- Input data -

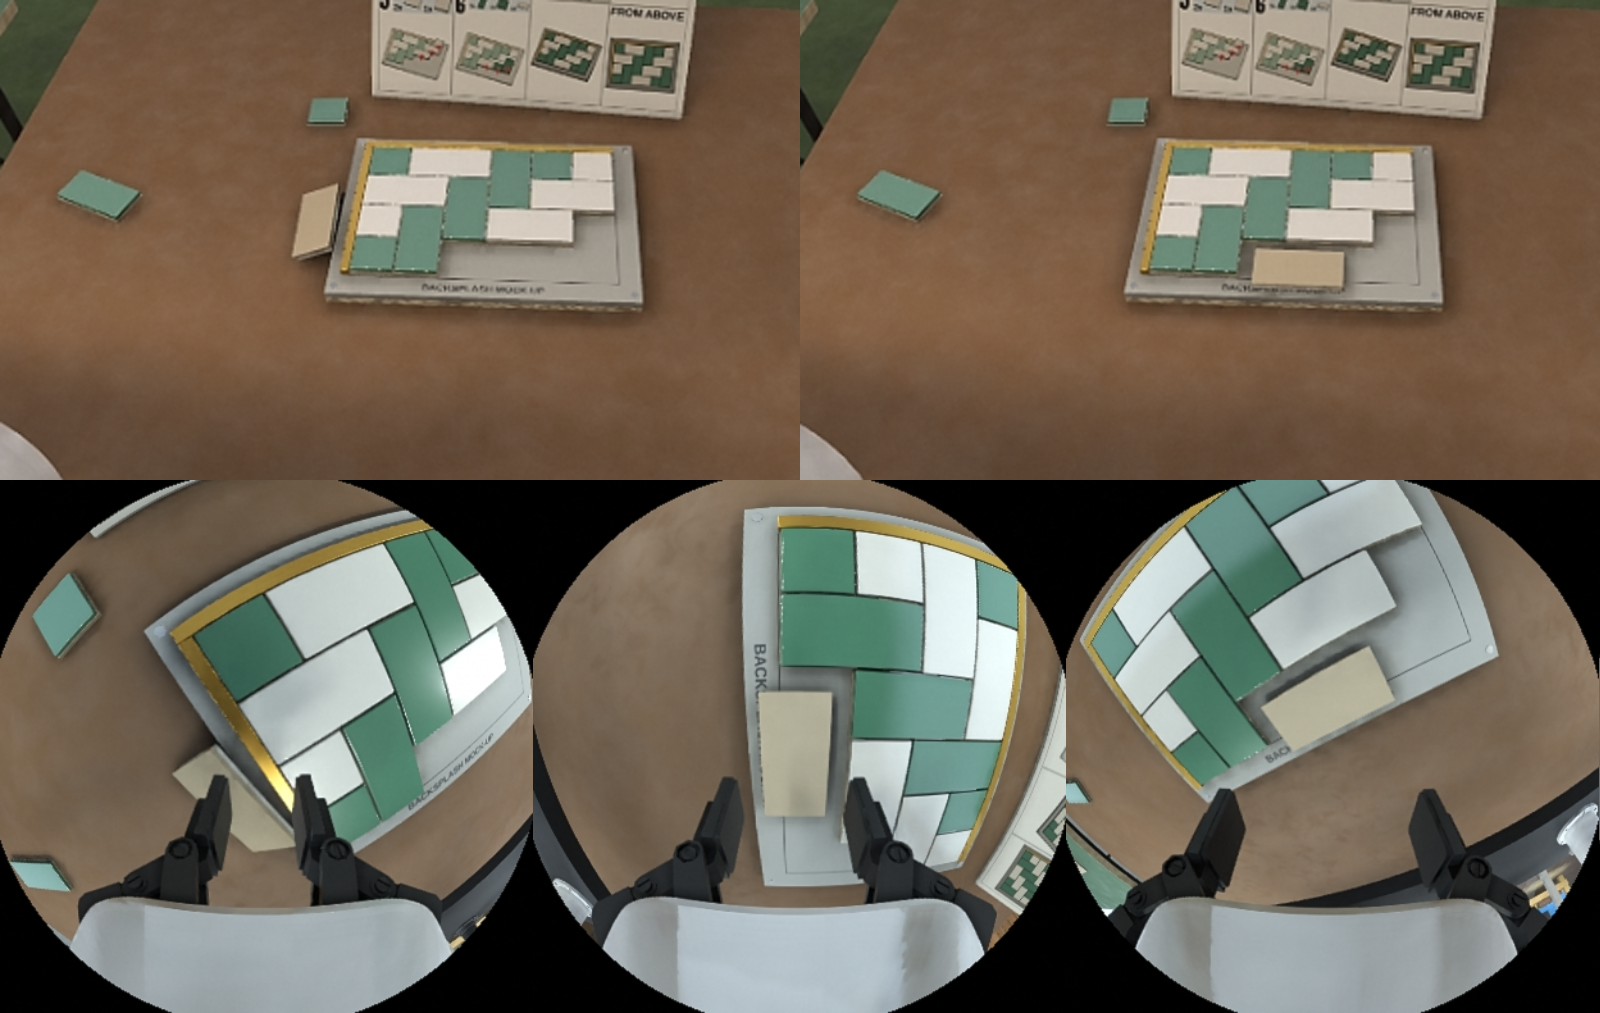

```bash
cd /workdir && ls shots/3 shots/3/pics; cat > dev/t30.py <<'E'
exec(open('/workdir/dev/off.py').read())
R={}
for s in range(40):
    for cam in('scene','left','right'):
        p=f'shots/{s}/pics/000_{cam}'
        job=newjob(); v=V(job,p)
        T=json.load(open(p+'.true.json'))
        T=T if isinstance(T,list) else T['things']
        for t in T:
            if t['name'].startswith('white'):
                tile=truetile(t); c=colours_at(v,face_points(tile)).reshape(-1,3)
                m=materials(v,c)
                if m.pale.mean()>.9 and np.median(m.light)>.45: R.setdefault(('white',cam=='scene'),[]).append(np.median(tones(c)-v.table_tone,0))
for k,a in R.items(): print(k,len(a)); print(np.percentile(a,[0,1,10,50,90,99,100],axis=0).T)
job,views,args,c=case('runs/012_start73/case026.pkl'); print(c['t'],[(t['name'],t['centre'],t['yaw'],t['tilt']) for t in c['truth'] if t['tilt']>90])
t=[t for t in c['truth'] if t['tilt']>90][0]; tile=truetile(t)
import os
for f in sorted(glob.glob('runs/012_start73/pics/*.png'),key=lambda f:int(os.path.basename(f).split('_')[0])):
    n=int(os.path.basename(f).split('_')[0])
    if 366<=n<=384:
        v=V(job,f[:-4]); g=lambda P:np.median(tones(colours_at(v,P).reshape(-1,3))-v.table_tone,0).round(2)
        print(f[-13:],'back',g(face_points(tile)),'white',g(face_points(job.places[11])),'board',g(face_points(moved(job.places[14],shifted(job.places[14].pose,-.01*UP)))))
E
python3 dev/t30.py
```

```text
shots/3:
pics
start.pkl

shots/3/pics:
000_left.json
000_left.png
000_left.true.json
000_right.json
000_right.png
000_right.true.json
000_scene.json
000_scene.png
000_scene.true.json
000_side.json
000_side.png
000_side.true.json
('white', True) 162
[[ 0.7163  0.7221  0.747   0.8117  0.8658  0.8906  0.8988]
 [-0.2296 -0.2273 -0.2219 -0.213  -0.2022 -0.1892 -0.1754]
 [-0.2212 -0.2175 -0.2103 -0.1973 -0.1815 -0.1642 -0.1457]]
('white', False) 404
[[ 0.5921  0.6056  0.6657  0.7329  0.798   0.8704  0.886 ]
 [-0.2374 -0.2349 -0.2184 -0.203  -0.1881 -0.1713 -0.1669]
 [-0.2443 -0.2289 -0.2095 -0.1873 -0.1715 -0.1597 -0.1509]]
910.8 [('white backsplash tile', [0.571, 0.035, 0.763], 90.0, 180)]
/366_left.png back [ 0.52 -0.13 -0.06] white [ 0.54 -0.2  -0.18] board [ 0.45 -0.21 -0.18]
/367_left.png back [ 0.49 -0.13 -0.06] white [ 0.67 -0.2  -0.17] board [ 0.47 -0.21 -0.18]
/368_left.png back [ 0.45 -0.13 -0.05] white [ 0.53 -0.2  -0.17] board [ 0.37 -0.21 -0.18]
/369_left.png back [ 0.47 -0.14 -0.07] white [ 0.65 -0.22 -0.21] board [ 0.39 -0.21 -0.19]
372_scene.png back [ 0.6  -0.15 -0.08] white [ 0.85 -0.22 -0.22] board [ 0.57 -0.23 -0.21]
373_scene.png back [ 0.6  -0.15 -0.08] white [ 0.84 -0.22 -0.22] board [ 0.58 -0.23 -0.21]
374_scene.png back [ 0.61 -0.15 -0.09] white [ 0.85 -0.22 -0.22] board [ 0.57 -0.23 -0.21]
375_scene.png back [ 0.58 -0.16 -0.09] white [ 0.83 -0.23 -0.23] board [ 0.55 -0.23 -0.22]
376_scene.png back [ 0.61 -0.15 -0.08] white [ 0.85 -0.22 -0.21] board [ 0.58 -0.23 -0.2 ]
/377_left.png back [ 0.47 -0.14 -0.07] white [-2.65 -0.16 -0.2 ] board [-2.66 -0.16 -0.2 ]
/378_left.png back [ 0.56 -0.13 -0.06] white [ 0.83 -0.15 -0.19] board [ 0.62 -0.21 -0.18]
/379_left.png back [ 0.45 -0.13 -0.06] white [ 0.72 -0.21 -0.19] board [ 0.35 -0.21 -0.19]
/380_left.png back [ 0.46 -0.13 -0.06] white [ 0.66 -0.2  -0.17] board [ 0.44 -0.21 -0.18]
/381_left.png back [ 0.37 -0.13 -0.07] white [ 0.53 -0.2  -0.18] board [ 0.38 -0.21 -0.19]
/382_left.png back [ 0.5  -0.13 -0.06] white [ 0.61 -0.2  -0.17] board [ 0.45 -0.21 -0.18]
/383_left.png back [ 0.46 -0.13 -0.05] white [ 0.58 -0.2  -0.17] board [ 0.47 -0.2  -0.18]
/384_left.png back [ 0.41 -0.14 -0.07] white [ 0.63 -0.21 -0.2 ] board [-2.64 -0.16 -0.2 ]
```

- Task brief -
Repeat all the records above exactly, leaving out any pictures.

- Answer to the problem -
```bash
cd /workdir && ls shots/3 shots/3/pics; cat > dev/t30.py <<'E'
exec(open('/workdir/dev/off.py').read())
R={}
for s in range(40):
    for cam in('scene','left','right'):
        p=f'shots/{s}/pics/000_{cam}'
        job=newjob(); v=V(job,p)
        T=json.load(open(p+'.true.json'))
        T=T if isinstance(T,list) else T['things']
        for t in T:
            if t['name'].startswith('white'):
                tile=truetile(t); c=colours_at(v,face_points(tile)).reshape(-1,3)
                m=materials(v,c)
                if m.pale.mean()>.9 and np.median(m.light)>.45: R.setdefault(('white',cam=='scene'),[]).append(np.median(tones(c)-v.table_tone,0))
for k,a in R.items(): print(k,len(a)); print(np.percentile(a,[0,1,10,50,90,99,100],axis=0).T)
job,views,args,c=case('runs/012_start73/case026.pkl'); print(c['t'],[(t['name'],t['centre'],t['yaw'],t['tilt']) for t in c['truth'] if t['tilt']>90])
t=[t for t in c['truth'] if t['tilt']>90][0]; tile=truetile(t)
import os
for f in sorted(glob.glob('runs/012_start73/pics/*.png'),key=lambda f:int(os.path.basename(f).split('_')[0])):
    n=int(os.path.basename(f).split('_')[0])
    if 366<=n<=384:
        v=V(job,f[:-4]); g=lambda P:np.median(tones(colours_at(v,P).reshape(-1,3))-v.table_tone,0).round(2)
        print(f[-13:],'back',g(face_points(tile)),'white',g(face_points(job.places[11])),'board',g(face_points(moved(job.places[14],shifted(job.places[14].pose,-.01*UP)))))
E
python3 dev/t30.py
```

```text
shots/3:
pics
start.pkl

shots/3/pics:
000_left.json
000_left.png
000_left.true.json
000_right.json
000_right.png
000_right.true.json
000_scene.json
000_scene.png
000_scene.true.json
000_side.json
000_side.png
000_side.true.json
('white', True) 162
[[ 0.7163  0.7221  0.747   0.8117  0.8658  0.8906  0.8988]
 [-0.2296 -0.2273 -0.2219 -0.213  -0.2022 -0.1892 -0.1754]
 [-0.2212 -0.2175 -0.2103 -0.1973 -0.1815 -0.1642 -0.1457]]
('white', False) 404
[[ 0.5921  0.6056  0.6657  0.7329  0.798   0.8704  0.886 ]
 [-0.2374 -0.2349 -0.2184 -0.203  -0.1881 -0.1713 -0.1669]
 [-0.2443 -0.2289 -0.2095 -0.1873 -0.1715 -0.1597 -0.1509]]
910.8 [('white backsplash tile', [0.571, 0.035, 0.763], 90.0, 180)]
/366_left.png back [ 0.52 -0.13 -0.06] white [ 0.54 -0.2  -0.18] board [ 0.45 -0.21 -0.18]
/367_left.png back [ 0.49 -0.13 -0.06] white [ 0.67 -0.2  -0.17] board [ 0.47 -0.21 -0.18]
/368_left.png back [ 0.45 -0.13 -0.05] white [ 0.53 -0.2  -0.17] board [ 0.37 -0.21 -0.18]
/369_left.png back [ 0.47 -0.14 -0.07] white [ 0.65 -0.22 -0.21] board [ 0.39 -0.21 -0.19]
372_scene.png back [ 0.6  -0.15 -0.08] white [ 0.85 -0.22 -0.22] board [ 0.57 -0.23 -0.21]
373_scene.png back [ 0.6  -0.15 -0.08] white [ 0.84 -0.22 -0.22] board [ 0.58 -0.23 -0.21]
374_scene.png back [ 0.61 -0.15 -0.09] white [ 0.85 -0.22 -0.22] board [ 0.57 -0.23 -0.21]
375_scene.png back [ 0.58 -0.16 -0.09] white [ 0.83 -0.23 -0.23] board [ 0.55 -0.23 -0.22]
376_scene.png back [ 0.61 -0.15 -0.08] white [ 0.85 -0.22 -0.21] board [ 0.58 -0.23 -0.2 ]
/377_left.png back [ 0.47 -0.14 -0.07] white [-2.65 -0.16 -0.2 ] board [-2.66 -0.16 -0.2 ]
/378_left.png back [ 0.56 -0.13 -0.06] white [ 0.83 -0.15 -0.19] board [ 0.62 -0.21 -0.18]
/379_left.png back [ 0.45 -0.13 -0.06] white [ 0.72 -0.21 -0.19] board [ 0.35 -0.21 -0.19]
/380_left.png back [ 0.46 -0.13 -0.06] white [ 0.66 -0.2  -0.17] board [ 0.44 -0.21 -0.18]
/381_left.png back [ 0.37 -0.13 -0.07] white [ 0.53 -0.2  -0.18] board [ 0.38 -0.21 -0.19]
/382_left.png back [ 0.5  -0.13 -0.06] white [ 0.61 -0.2  -0.17] board [ 0.45 -0.21 -0.18]
/383_left.png back [ 0.46 -0.13 -0.05] white [ 0.58 -0.2  -0.17] board [ 0.47 -0.2  -0.18]
/384_left.png back [ 0.41 -0.14 -0.07] white [ 0.63 -0.21 -0.2 ] board [-2.64 -0.16 -0.2 ]
```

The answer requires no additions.